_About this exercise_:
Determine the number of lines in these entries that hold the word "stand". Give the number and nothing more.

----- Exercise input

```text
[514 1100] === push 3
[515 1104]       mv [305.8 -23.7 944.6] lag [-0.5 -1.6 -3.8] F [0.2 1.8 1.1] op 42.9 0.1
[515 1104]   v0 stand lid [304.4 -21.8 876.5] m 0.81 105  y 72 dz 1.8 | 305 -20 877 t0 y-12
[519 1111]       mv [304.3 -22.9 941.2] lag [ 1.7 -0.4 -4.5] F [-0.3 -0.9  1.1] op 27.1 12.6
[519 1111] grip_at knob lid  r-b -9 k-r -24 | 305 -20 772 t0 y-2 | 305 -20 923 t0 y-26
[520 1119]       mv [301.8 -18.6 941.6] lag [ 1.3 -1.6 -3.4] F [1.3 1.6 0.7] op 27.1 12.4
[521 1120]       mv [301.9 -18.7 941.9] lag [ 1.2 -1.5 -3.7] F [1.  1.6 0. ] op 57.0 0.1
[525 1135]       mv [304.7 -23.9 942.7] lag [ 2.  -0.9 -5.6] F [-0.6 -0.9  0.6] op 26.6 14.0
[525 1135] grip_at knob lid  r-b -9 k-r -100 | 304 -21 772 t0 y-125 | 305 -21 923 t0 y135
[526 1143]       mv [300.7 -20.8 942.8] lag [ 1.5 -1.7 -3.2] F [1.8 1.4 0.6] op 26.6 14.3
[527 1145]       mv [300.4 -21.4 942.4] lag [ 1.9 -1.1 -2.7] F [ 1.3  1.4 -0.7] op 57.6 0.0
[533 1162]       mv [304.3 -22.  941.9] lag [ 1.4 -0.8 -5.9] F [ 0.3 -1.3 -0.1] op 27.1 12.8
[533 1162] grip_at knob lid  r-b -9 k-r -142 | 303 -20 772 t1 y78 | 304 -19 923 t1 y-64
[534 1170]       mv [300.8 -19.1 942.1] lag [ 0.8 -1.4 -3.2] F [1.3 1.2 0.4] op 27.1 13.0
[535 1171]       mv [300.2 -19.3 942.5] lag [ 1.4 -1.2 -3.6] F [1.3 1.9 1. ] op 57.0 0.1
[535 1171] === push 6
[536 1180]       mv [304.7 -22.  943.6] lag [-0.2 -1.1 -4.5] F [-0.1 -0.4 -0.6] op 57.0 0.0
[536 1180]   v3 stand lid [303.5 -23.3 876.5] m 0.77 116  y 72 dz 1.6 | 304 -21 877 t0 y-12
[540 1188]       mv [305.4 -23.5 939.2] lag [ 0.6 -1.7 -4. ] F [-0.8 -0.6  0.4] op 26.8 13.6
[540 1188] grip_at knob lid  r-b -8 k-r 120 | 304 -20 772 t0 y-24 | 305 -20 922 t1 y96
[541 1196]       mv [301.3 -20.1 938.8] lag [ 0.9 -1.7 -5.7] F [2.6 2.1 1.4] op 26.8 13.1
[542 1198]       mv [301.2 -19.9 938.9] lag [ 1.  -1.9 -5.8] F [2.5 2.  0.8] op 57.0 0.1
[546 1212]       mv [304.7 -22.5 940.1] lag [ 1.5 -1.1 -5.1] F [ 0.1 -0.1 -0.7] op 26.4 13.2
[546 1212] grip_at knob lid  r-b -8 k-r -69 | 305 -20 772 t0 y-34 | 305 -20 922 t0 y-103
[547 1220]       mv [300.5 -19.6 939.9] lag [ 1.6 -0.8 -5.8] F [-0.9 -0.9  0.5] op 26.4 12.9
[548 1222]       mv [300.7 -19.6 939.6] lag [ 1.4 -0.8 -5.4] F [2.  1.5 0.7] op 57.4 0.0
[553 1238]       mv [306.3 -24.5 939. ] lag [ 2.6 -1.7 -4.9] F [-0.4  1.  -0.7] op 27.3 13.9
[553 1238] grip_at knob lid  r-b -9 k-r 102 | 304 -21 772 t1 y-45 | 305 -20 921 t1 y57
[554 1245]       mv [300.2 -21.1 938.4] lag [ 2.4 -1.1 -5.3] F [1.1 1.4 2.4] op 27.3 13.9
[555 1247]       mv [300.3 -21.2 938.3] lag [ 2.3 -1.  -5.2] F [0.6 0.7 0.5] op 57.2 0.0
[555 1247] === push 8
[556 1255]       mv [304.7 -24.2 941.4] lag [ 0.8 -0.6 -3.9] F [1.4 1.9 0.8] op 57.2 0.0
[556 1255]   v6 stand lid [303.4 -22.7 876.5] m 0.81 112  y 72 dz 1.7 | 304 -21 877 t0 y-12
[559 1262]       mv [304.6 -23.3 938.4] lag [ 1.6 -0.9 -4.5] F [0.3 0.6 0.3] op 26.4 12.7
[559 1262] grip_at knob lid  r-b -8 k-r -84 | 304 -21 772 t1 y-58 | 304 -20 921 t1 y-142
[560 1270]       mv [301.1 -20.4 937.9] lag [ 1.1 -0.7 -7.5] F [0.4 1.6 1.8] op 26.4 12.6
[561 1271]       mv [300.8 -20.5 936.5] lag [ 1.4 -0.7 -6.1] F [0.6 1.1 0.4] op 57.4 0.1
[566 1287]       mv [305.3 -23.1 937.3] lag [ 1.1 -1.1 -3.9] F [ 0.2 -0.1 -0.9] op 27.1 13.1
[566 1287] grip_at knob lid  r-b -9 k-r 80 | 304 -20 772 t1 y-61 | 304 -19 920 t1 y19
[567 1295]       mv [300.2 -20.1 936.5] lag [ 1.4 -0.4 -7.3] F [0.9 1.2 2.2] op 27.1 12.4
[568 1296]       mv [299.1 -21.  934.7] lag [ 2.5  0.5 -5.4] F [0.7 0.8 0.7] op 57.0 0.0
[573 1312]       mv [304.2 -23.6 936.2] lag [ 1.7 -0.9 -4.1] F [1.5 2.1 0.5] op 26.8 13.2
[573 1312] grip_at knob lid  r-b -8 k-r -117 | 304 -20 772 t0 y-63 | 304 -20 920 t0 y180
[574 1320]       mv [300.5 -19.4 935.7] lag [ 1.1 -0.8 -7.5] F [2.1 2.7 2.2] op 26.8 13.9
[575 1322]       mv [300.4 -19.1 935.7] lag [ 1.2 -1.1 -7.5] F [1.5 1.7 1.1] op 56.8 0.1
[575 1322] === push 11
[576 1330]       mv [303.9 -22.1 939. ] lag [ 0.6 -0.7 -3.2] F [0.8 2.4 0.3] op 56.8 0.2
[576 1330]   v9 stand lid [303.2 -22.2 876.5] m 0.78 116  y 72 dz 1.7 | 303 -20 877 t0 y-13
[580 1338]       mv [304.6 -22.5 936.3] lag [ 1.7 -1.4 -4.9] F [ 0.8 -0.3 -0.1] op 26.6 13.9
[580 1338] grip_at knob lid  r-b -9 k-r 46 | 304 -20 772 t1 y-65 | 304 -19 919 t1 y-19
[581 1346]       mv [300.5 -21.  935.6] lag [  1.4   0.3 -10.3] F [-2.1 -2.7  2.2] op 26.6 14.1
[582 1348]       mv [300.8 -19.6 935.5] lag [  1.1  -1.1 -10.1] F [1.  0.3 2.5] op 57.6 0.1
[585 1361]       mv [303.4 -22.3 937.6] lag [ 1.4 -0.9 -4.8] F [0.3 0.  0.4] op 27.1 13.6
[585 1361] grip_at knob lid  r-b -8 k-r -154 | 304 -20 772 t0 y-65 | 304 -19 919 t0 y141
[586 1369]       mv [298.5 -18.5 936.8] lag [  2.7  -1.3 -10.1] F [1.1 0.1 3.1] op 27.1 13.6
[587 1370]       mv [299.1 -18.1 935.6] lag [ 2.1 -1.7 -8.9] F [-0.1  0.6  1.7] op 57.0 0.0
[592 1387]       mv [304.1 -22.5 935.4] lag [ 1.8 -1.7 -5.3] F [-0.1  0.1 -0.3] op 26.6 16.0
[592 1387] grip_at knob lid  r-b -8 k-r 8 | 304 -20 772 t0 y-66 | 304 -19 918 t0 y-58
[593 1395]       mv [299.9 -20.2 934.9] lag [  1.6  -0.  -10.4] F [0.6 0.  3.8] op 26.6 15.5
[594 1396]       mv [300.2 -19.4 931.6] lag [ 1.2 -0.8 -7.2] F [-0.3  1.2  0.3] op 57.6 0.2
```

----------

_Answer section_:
4